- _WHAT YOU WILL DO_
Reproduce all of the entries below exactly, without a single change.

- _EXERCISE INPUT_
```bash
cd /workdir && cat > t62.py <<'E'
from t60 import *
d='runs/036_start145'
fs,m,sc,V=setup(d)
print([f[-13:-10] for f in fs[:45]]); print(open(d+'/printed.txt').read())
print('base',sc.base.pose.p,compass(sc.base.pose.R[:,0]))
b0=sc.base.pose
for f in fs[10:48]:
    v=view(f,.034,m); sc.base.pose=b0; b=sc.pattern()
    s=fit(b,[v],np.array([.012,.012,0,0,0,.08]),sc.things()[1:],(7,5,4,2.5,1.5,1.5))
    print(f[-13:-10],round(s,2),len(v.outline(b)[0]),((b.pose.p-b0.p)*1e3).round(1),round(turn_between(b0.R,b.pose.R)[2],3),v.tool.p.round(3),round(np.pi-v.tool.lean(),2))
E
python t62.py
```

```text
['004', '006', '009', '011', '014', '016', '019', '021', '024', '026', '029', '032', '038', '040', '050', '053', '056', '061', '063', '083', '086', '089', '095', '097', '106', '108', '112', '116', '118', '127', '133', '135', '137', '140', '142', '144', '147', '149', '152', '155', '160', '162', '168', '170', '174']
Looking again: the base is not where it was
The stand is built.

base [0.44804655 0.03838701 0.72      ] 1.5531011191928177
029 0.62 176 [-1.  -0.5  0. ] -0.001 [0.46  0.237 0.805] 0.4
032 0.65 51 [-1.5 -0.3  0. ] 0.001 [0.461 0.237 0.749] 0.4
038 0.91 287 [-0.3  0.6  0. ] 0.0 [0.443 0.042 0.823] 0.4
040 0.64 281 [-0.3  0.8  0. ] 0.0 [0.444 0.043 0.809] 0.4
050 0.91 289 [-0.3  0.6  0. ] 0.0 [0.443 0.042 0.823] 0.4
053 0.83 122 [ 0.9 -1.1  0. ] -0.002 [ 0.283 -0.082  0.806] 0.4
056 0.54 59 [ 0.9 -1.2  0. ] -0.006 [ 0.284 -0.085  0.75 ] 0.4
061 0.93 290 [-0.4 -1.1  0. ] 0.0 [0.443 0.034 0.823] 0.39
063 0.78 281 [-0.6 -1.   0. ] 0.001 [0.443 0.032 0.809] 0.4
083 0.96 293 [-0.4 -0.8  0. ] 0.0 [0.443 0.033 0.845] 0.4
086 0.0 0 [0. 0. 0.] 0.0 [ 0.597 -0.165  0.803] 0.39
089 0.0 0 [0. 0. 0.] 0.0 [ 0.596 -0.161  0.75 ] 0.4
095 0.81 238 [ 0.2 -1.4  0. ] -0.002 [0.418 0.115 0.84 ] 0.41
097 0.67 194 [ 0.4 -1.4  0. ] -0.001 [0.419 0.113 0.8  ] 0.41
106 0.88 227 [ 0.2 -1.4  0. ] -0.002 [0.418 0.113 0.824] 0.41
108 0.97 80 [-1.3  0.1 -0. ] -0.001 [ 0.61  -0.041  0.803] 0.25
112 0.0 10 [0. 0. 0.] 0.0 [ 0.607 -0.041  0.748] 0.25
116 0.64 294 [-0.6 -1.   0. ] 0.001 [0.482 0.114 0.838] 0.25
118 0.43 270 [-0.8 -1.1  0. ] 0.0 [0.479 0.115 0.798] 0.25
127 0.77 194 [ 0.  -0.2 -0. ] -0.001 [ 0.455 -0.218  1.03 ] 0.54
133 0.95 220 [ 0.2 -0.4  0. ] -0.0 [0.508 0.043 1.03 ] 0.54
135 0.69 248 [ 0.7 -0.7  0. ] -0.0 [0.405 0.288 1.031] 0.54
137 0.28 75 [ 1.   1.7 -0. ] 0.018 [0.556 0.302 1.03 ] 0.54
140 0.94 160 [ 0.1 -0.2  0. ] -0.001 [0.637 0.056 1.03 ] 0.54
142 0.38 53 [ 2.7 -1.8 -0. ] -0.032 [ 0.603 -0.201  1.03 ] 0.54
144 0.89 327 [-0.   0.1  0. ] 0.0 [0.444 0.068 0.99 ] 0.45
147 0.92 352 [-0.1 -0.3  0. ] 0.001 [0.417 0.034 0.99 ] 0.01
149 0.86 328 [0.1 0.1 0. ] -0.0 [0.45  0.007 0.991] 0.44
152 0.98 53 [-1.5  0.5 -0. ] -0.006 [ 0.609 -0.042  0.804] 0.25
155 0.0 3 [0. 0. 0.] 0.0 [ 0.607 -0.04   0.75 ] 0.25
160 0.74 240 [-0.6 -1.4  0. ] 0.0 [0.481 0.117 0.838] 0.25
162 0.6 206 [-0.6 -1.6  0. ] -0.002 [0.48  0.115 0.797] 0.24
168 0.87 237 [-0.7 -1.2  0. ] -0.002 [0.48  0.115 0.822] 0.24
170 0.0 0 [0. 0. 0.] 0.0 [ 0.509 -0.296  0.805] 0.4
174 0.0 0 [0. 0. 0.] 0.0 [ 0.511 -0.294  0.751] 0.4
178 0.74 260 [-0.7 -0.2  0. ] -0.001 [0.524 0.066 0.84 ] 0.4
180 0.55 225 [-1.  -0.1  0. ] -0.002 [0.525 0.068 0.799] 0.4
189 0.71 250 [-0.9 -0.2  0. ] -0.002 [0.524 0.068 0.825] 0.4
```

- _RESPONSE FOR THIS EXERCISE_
```bash
cd /workdir && cat > t62.py <<'E'
from t60 import *
d='runs/036_start145'
fs,m,sc,V=setup(d)
print([f[-13:-10] for f in fs[:45]]); print(open(d+'/printed.txt').read())
print('base',sc.base.pose.p,compass(sc.base.pose.R[:,0]))
b0=sc.base.pose
for f in fs[10:48]:
    v=view(f,.034,m); sc.base.pose=b0; b=sc.pattern()
    s=fit(b,[v],np.array([.012,.012,0,0,0,.08]),sc.things()[1:],(7,5,4,2.5,1.5,1.5))
    print(f[-13:-10],round(s,2),len(v.outline(b)[0]),((b.pose.p-b0.p)*1e3).round(1),round(turn_between(b0.R,b.pose.R)[2],3),v.tool.p.round(3),round(np.pi-v.tool.lean(),2))
E
python t62.py
```

```text
['004', '006', '009', '011', '014', '016', '019', '021', '024', '026', '029', '032', '038', '040', '050', '053', '056', '061', '063', '083', '086', '089', '095', '097', '106', '108', '112', '116', '118', '127', '133', '135', '137', '140', '142', '144', '147', '149', '152', '155', '160', '162', '168', '170', '174']
Looking again: the base is not where it was
The stand is built.

base [0.44804655 0.03838701 0.72      ] 1.5531011191928177
029 0.62 176 [-1.  -0.5  0. ] -0.001 [0.46  0.237 0.805] 0.4
032 0.65 51 [-1.5 -0.3  0. ] 0.001 [0.461 0.237 0.749] 0.4
038 0.91 287 [-0.3  0.6  0. ] 0.0 [0.443 0.042 0.823] 0.4
040 0.64 281 [-0.3  0.8  0. ] 0.0 [0.444 0.043 0.809] 0.4
050 0.91 289 [-0.3  0.6  0. ] 0.0 [0.443 0.042 0.823] 0.4
053 0.83 122 [ 0.9 -1.1  0. ] -0.002 [ 0.283 -0.082  0.806] 0.4
056 0.54 59 [ 0.9 -1.2  0. ] -0.006 [ 0.284 -0.085  0.75 ] 0.4
061 0.93 290 [-0.4 -1.1  0. ] 0.0 [0.443 0.034 0.823] 0.39
063 0.78 281 [-0.6 -1.   0. ] 0.001 [0.443 0.032 0.809] 0.4
083 0.96 293 [-0.4 -0.8  0. ] 0.0 [0.443 0.033 0.845] 0.4
086 0.0 0 [0. 0. 0.] 0.0 [ 0.597 -0.165  0.803] 0.39
089 0.0 0 [0. 0. 0.] 0.0 [ 0.596 -0.161  0.75 ] 0.4
095 0.81 238 [ 0.2 -1.4  0. ] -0.002 [0.418 0.115 0.84 ] 0.41
097 0.67 194 [ 0.4 -1.4  0. ] -0.001 [0.419 0.113 0.8  ] 0.41
106 0.88 227 [ 0.2 -1.4  0. ] -0.002 [0.418 0.113 0.824] 0.41
108 0.97 80 [-1.3  0.1 -0. ] -0.001 [ 0.61  -0.041  0.803] 0.25
112 0.0 10 [0. 0. 0.] 0.0 [ 0.607 -0.041  0.748] 0.25
116 0.64 294 [-0.6 -1.   0. ] 0.001 [0.482 0.114 0.838] 0.25
118 0.43 270 [-0.8 -1.1  0. ] 0.0 [0.479 0.115 0.798] 0.25
127 0.77 194 [ 0.  -0.2 -0. ] -0.001 [ 0.455 -0.218  1.03 ] 0.54
133 0.95 220 [ 0.2 -0.4  0. ] -0.0 [0.508 0.043 1.03 ] 0.54
135 0.69 248 [ 0.7 -0.7  0. ] -0.0 [0.405 0.288 1.031] 0.54
137 0.28 75 [ 1.   1.7 -0. ] 0.018 [0.556 0.302 1.03 ] 0.54
140 0.94 160 [ 0.1 -0.2  0. ] -0.001 [0.637 0.056 1.03 ] 0.54
142 0.38 53 [ 2.7 -1.8 -0. ] -0.032 [ 0.603 -0.201  1.03 ] 0.54
144 0.89 327 [-0.   0.1  0. ] 0.0 [0.444 0.068 0.99 ] 0.45
147 0.92 352 [-0.1 -0.3  0. ] 0.001 [0.417 0.034 0.99 ] 0.01
149 0.86 328 [0.1 0.1 0. ] -0.0 [0.45  0.007 0.991] 0.44
152 0.98 53 [-1.5  0.5 -0. ] -0.006 [ 0.609 -0.042  0.804] 0.25
155 0.0 3 [0. 0. 0.] 0.0 [ 0.607 -0.04   0.75 ] 0.25
160 0.74 240 [-0.6 -1.4  0. ] 0.0 [0.481 0.117 0.838] 0.25
162 0.6 206 [-0.6 -1.6  0. ] -0.002 [0.48  0.115 0.797] 0.24
168 0.87 237 [-0.7 -1.2  0. ] -0.002 [0.48  0.115 0.822] 0.24
170 0.0 0 [0. 0. 0.] 0.0 [ 0.509 -0.296  0.805] 0.4
174 0.0 0 [0. 0. 0.] 0.0 [ 0.511 -0.294  0.751] 0.4
178 0.74 260 [-0.7 -0.2  0. ] -0.001 [0.524 0.066 0.84 ] 0.4
180 0.55 225 [-1.  -0.1  0. ] -0.002 [0.525 0.068 0.799] 0.4
189 0.71 250 [-0.9 -0.2  0. ] -0.002 [0.524 0.068 0.825] 0.4
```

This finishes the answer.